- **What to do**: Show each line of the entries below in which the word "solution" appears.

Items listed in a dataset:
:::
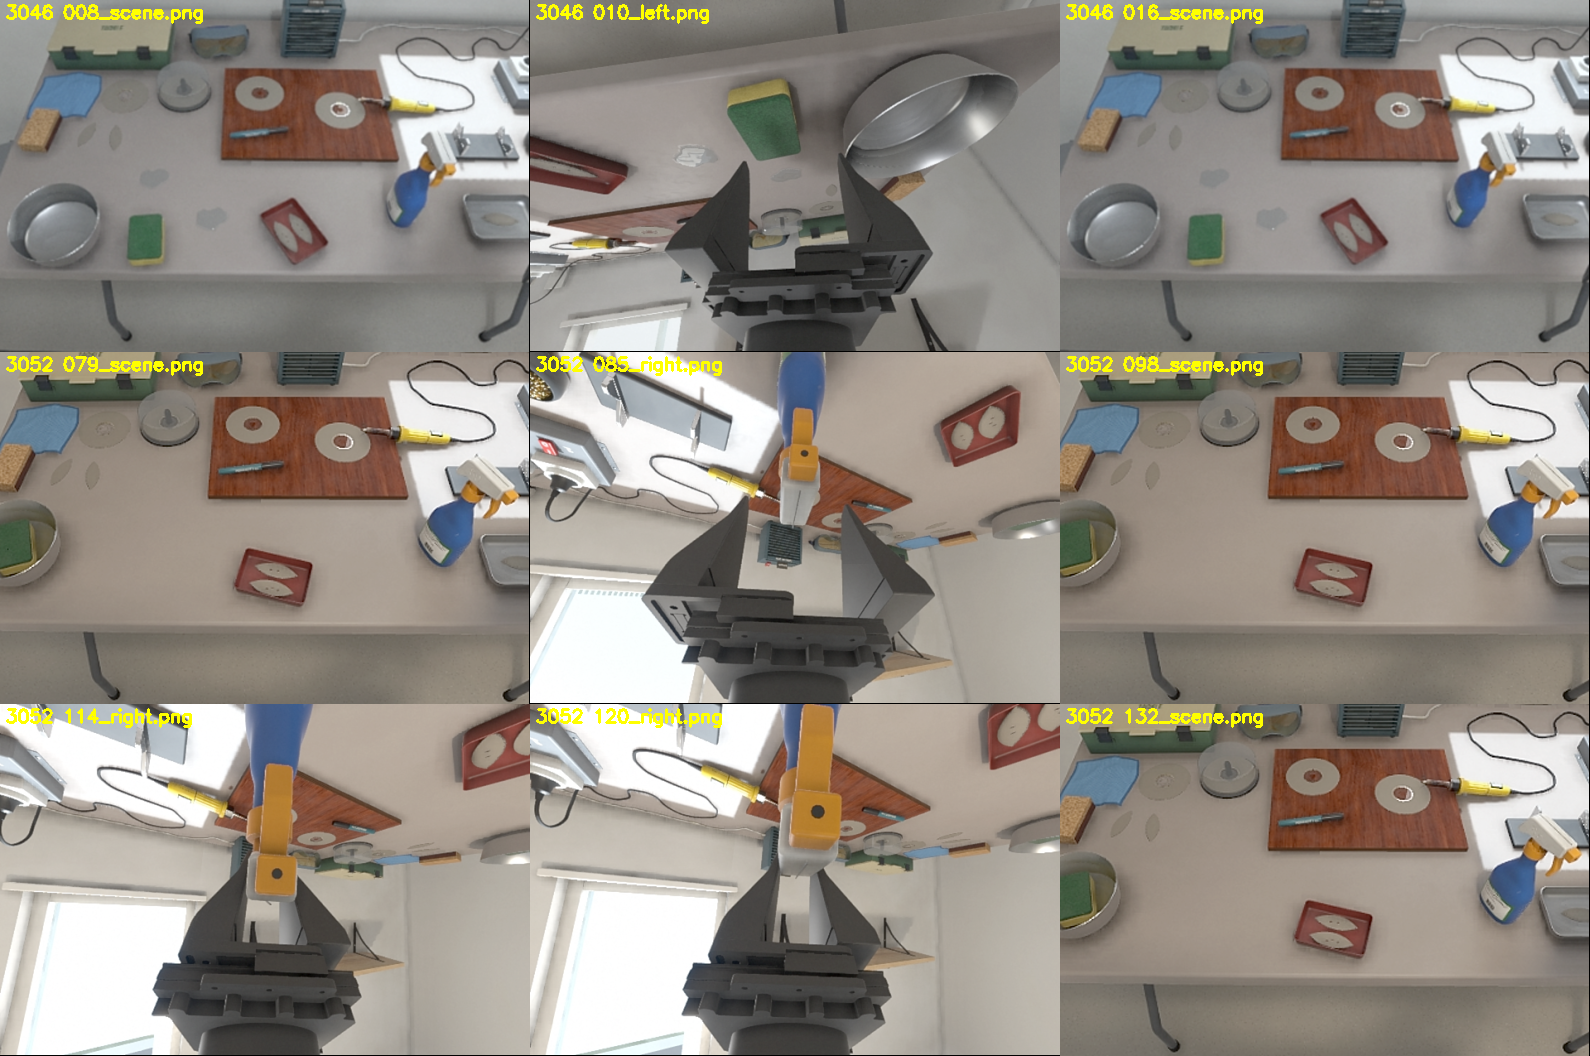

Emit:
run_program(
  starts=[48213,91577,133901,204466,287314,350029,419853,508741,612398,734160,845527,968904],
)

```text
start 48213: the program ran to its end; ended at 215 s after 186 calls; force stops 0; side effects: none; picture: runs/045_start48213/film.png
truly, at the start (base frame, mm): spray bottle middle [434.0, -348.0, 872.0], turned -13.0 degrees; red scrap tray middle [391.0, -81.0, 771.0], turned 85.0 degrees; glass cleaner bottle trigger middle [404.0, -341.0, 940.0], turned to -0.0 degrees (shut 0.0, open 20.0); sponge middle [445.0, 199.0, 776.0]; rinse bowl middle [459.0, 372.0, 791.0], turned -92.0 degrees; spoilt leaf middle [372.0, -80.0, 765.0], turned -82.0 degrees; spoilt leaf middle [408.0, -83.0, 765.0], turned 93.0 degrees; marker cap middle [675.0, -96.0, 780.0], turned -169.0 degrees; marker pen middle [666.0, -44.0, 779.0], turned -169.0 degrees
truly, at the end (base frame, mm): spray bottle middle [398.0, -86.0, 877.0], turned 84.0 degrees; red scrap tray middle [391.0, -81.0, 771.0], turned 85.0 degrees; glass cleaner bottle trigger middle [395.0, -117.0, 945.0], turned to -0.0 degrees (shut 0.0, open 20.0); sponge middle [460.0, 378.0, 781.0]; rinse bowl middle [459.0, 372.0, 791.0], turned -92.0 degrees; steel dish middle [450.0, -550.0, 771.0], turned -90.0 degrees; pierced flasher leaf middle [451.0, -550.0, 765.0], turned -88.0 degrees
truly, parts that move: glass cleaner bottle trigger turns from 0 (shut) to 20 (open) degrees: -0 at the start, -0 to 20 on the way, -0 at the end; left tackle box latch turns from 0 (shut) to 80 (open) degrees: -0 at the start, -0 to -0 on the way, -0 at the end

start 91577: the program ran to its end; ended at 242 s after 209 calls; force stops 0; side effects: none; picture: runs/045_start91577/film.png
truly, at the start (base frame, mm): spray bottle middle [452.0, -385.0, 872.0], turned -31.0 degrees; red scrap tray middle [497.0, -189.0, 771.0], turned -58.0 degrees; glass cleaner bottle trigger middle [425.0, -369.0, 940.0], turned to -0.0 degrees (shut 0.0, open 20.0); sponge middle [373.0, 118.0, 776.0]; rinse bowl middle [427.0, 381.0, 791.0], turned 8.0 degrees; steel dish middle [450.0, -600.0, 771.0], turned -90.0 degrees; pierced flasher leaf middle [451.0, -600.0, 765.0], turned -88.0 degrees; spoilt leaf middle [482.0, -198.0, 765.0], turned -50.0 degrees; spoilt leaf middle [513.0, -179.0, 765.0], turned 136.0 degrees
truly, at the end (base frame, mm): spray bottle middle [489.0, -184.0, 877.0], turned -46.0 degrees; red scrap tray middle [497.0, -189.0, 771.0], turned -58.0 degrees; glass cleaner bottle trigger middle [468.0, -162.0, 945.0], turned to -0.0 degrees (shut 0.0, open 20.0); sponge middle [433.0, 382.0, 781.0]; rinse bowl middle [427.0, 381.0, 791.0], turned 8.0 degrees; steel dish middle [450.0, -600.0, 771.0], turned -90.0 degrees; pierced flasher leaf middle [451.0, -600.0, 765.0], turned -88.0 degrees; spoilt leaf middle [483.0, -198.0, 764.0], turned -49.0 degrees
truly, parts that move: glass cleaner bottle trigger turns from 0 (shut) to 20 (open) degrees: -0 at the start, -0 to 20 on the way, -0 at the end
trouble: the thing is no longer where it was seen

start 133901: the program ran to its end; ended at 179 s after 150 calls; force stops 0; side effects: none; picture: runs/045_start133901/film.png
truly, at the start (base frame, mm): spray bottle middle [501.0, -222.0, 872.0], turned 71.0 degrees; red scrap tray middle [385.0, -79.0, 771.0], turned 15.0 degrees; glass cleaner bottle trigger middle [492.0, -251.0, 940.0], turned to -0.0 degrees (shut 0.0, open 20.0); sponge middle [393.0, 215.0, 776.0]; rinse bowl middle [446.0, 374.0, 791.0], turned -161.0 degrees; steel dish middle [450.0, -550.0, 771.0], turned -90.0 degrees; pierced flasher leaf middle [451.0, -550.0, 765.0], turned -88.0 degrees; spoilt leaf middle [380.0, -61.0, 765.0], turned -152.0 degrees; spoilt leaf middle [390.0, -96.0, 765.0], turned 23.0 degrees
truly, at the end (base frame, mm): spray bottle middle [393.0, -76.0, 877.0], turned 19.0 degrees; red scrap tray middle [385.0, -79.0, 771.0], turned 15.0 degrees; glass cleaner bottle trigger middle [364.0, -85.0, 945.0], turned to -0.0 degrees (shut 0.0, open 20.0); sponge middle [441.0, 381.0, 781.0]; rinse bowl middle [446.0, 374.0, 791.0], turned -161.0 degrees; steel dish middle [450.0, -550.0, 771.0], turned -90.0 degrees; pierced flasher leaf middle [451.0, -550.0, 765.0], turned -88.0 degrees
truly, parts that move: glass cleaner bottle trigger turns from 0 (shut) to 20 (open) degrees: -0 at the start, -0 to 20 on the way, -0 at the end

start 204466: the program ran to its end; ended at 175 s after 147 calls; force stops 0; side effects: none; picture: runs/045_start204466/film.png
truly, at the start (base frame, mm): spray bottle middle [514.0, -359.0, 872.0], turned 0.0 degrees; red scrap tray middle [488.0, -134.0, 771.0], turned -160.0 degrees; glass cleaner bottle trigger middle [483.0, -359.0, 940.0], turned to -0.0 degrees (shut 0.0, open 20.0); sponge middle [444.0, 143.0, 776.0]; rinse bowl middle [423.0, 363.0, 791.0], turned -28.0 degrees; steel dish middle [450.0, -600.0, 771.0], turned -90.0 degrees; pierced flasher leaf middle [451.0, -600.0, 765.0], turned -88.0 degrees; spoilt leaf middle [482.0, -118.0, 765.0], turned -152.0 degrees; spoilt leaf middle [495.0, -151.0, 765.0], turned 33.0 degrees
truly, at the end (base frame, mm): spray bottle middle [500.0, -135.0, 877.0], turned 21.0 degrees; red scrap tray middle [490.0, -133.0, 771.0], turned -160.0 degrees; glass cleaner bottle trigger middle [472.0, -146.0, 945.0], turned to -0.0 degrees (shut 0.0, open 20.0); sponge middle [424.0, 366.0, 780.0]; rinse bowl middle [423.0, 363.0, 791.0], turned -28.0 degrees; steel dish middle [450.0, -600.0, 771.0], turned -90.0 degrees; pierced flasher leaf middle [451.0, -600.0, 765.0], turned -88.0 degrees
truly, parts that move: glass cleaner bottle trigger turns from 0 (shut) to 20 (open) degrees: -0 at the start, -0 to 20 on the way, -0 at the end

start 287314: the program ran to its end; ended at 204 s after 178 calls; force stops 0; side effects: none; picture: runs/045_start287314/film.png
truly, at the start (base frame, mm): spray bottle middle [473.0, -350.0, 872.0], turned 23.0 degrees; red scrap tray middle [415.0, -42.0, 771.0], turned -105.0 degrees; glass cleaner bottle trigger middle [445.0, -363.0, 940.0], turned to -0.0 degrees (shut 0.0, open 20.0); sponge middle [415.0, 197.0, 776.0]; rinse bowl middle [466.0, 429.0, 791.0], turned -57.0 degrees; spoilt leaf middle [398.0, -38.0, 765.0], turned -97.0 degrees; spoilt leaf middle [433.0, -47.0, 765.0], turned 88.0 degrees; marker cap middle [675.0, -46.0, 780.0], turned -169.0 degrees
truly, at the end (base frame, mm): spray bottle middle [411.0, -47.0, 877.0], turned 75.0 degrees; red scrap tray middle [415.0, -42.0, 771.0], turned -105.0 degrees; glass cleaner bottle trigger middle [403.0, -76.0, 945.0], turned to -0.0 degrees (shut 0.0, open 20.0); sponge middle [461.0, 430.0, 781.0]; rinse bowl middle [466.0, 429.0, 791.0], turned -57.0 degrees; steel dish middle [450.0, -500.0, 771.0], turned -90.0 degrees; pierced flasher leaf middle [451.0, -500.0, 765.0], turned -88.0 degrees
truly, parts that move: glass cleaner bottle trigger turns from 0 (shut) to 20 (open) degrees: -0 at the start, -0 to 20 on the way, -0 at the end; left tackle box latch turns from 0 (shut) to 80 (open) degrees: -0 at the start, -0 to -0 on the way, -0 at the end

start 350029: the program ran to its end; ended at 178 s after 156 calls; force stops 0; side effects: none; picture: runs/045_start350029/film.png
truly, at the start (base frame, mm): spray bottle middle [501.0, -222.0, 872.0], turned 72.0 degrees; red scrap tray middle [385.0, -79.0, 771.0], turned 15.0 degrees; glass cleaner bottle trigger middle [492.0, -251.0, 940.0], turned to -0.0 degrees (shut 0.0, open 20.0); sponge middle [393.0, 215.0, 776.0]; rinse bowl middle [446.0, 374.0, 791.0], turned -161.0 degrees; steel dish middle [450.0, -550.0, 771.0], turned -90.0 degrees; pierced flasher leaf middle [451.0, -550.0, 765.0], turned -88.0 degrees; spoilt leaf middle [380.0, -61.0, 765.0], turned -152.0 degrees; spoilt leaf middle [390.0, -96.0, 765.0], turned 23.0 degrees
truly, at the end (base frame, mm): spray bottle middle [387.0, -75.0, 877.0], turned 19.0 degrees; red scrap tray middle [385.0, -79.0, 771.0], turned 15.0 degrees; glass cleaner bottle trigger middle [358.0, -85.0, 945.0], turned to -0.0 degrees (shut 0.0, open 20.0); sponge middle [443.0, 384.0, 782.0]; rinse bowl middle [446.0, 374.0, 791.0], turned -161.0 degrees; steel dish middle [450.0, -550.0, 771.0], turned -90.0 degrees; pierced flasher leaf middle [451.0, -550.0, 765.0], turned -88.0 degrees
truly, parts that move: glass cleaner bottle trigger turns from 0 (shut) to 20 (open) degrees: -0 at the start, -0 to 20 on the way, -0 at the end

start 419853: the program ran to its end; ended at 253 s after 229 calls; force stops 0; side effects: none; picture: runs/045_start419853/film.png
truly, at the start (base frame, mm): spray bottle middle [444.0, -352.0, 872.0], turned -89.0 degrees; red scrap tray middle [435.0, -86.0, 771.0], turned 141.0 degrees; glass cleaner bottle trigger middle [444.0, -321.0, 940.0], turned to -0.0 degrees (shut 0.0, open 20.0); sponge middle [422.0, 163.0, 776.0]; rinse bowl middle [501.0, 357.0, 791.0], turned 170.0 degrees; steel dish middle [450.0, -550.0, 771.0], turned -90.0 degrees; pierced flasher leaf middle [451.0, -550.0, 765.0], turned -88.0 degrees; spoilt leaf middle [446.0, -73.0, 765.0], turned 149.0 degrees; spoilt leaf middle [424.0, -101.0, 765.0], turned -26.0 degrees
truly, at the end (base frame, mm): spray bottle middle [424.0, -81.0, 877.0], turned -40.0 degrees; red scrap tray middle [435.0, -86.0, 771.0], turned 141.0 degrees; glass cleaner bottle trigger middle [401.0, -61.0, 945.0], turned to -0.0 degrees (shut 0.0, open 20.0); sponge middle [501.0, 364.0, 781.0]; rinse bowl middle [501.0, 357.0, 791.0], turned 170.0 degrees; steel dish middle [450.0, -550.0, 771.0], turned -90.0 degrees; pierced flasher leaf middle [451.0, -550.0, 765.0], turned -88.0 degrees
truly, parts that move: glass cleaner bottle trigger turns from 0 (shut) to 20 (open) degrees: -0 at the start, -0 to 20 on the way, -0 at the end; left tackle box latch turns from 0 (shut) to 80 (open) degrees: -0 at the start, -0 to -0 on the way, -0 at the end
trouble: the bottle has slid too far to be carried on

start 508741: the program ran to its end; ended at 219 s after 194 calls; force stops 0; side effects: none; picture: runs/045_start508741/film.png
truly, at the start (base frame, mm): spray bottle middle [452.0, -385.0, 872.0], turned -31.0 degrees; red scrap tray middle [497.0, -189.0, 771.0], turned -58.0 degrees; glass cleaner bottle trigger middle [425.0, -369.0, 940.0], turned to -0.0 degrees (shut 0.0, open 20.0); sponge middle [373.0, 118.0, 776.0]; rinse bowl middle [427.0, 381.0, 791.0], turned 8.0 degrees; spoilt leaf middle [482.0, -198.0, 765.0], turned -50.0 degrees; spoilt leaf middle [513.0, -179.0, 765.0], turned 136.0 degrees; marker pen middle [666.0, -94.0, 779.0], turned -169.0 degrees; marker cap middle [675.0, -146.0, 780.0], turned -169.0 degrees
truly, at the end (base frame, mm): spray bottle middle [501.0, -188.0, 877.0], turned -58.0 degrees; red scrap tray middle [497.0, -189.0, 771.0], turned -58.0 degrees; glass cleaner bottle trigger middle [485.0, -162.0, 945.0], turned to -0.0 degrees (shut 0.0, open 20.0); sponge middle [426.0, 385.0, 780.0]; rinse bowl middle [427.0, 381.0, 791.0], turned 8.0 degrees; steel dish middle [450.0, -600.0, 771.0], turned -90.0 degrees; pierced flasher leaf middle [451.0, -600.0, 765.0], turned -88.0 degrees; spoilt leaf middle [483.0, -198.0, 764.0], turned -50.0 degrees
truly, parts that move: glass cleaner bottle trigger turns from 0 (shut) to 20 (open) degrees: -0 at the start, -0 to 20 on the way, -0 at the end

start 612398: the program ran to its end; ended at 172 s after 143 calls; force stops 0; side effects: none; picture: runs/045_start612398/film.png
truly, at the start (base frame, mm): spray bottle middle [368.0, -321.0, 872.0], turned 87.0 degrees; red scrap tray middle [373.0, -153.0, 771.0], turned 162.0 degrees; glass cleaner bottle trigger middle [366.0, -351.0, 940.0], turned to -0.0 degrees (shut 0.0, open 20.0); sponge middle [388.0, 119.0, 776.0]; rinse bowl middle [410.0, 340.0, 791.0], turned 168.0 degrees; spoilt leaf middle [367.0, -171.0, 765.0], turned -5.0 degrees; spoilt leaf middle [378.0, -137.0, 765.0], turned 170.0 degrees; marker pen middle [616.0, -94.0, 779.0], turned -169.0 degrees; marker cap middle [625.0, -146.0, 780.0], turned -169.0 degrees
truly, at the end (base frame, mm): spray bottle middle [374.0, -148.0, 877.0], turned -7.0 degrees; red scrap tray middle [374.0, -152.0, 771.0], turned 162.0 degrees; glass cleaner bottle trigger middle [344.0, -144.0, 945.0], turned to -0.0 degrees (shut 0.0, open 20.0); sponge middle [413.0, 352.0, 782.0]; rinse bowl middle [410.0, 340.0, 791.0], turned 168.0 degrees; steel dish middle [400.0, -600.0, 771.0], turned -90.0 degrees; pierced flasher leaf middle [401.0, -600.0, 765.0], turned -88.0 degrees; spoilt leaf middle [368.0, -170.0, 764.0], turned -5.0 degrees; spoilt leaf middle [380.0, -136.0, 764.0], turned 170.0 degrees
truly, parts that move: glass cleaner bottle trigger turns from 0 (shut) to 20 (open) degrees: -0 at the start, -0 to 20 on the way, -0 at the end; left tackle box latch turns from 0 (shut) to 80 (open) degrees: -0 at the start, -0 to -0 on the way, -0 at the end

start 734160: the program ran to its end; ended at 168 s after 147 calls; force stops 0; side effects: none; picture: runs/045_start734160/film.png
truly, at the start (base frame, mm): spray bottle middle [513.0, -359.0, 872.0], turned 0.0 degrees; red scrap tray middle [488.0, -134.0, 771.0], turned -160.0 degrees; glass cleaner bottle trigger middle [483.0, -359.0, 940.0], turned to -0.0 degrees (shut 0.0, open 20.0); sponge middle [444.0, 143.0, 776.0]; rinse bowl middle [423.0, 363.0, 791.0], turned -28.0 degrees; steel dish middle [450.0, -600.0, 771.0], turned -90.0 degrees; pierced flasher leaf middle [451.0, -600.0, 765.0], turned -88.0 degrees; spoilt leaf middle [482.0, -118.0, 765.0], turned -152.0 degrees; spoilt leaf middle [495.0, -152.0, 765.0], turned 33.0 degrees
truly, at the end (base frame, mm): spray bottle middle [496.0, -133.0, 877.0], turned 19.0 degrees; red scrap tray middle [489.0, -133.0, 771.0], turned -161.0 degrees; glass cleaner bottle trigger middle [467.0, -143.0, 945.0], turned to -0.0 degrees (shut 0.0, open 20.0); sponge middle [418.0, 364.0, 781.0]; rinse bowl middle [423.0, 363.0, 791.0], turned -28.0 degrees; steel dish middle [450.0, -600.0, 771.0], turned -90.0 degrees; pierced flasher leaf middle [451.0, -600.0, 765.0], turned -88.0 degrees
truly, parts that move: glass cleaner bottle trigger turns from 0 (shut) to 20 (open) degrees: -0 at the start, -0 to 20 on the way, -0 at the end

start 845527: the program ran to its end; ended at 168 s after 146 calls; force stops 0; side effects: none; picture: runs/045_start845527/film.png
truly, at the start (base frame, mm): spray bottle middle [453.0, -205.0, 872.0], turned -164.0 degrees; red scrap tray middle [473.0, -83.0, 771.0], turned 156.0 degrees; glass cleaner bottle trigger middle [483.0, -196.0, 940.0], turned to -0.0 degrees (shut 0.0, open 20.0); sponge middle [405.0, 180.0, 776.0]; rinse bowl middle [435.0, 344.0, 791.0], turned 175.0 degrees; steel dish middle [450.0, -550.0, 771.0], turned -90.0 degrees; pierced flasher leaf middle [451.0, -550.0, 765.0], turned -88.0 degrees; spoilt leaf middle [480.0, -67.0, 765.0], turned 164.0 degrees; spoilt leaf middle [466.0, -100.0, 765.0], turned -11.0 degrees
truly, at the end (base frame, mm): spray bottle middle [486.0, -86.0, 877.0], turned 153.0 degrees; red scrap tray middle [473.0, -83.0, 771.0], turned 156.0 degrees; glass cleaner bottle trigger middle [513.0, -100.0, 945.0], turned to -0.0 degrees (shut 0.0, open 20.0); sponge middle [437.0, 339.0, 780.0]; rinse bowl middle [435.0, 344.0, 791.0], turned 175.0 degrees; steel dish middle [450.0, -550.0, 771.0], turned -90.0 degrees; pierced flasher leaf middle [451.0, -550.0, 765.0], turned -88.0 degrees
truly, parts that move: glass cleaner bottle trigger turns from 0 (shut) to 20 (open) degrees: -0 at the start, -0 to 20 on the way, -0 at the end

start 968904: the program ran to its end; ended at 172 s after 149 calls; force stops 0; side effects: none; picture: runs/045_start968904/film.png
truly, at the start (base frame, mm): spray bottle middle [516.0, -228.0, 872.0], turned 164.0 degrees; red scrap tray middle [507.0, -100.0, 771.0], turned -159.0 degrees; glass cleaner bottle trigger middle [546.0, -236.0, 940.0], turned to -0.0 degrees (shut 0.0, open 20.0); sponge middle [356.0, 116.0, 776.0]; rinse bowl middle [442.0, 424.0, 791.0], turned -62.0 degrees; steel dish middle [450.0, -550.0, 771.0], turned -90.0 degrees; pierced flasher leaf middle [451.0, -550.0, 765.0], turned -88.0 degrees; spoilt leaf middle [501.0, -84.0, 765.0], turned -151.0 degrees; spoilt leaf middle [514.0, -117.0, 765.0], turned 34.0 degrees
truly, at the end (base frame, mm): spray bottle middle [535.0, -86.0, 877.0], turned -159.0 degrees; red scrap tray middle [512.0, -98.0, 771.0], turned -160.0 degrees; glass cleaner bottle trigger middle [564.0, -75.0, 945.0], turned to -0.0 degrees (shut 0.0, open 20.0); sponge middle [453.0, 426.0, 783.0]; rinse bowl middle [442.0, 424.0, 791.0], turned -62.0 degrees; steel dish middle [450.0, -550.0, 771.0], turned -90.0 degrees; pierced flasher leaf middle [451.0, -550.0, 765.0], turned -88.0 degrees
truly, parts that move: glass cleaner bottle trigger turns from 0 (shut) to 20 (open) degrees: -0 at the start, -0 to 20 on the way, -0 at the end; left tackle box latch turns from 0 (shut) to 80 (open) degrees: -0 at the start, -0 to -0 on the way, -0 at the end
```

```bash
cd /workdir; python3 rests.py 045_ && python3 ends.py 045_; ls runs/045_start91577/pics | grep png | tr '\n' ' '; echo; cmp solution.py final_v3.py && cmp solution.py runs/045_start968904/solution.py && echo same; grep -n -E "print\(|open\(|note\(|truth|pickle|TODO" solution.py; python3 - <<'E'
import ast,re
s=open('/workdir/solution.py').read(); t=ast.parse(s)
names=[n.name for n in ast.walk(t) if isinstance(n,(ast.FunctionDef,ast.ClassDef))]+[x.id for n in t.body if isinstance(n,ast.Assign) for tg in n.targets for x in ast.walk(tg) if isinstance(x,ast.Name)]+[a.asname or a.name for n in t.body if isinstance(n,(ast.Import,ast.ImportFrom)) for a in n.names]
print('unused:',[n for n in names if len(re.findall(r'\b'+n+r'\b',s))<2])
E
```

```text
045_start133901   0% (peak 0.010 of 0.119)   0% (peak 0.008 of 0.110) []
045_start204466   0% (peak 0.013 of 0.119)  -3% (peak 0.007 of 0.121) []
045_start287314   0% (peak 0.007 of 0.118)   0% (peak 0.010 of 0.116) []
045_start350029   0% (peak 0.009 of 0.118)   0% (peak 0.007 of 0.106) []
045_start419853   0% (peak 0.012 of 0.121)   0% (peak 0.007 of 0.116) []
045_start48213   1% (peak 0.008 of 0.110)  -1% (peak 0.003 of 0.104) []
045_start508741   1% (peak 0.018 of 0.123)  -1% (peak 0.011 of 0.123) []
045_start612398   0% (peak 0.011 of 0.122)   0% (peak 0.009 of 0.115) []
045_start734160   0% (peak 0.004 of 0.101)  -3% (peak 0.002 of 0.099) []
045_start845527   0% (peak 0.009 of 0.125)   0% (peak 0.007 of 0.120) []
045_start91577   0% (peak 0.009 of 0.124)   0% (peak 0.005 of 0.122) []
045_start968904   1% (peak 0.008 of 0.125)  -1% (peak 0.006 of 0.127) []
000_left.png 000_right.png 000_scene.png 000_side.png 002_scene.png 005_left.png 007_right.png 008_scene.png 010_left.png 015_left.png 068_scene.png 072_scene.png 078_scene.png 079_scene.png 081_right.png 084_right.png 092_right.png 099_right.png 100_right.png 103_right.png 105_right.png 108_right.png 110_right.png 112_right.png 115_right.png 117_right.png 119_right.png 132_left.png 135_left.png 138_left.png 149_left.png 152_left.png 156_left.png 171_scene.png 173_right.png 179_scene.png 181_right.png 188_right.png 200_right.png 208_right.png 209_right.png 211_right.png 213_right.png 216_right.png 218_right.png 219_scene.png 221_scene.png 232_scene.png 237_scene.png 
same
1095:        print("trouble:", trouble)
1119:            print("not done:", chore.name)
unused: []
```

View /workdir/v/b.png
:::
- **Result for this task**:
cd /workdir; python3 rests.py 045_ && python3 ends.py 045_; ls runs/045_start91577/pics | grep png | tr '\n' ' '; echo; cmp solution.py final_v3.py && cmp solution.py runs/045_start968904/solution.py && echo same; grep -n -E "print\(|open\(|note\(|truth|pickle|TODO" solution.py; python3 - <<'E'
s=open('/workdir/solution.py').read(); t=ast.parse(s)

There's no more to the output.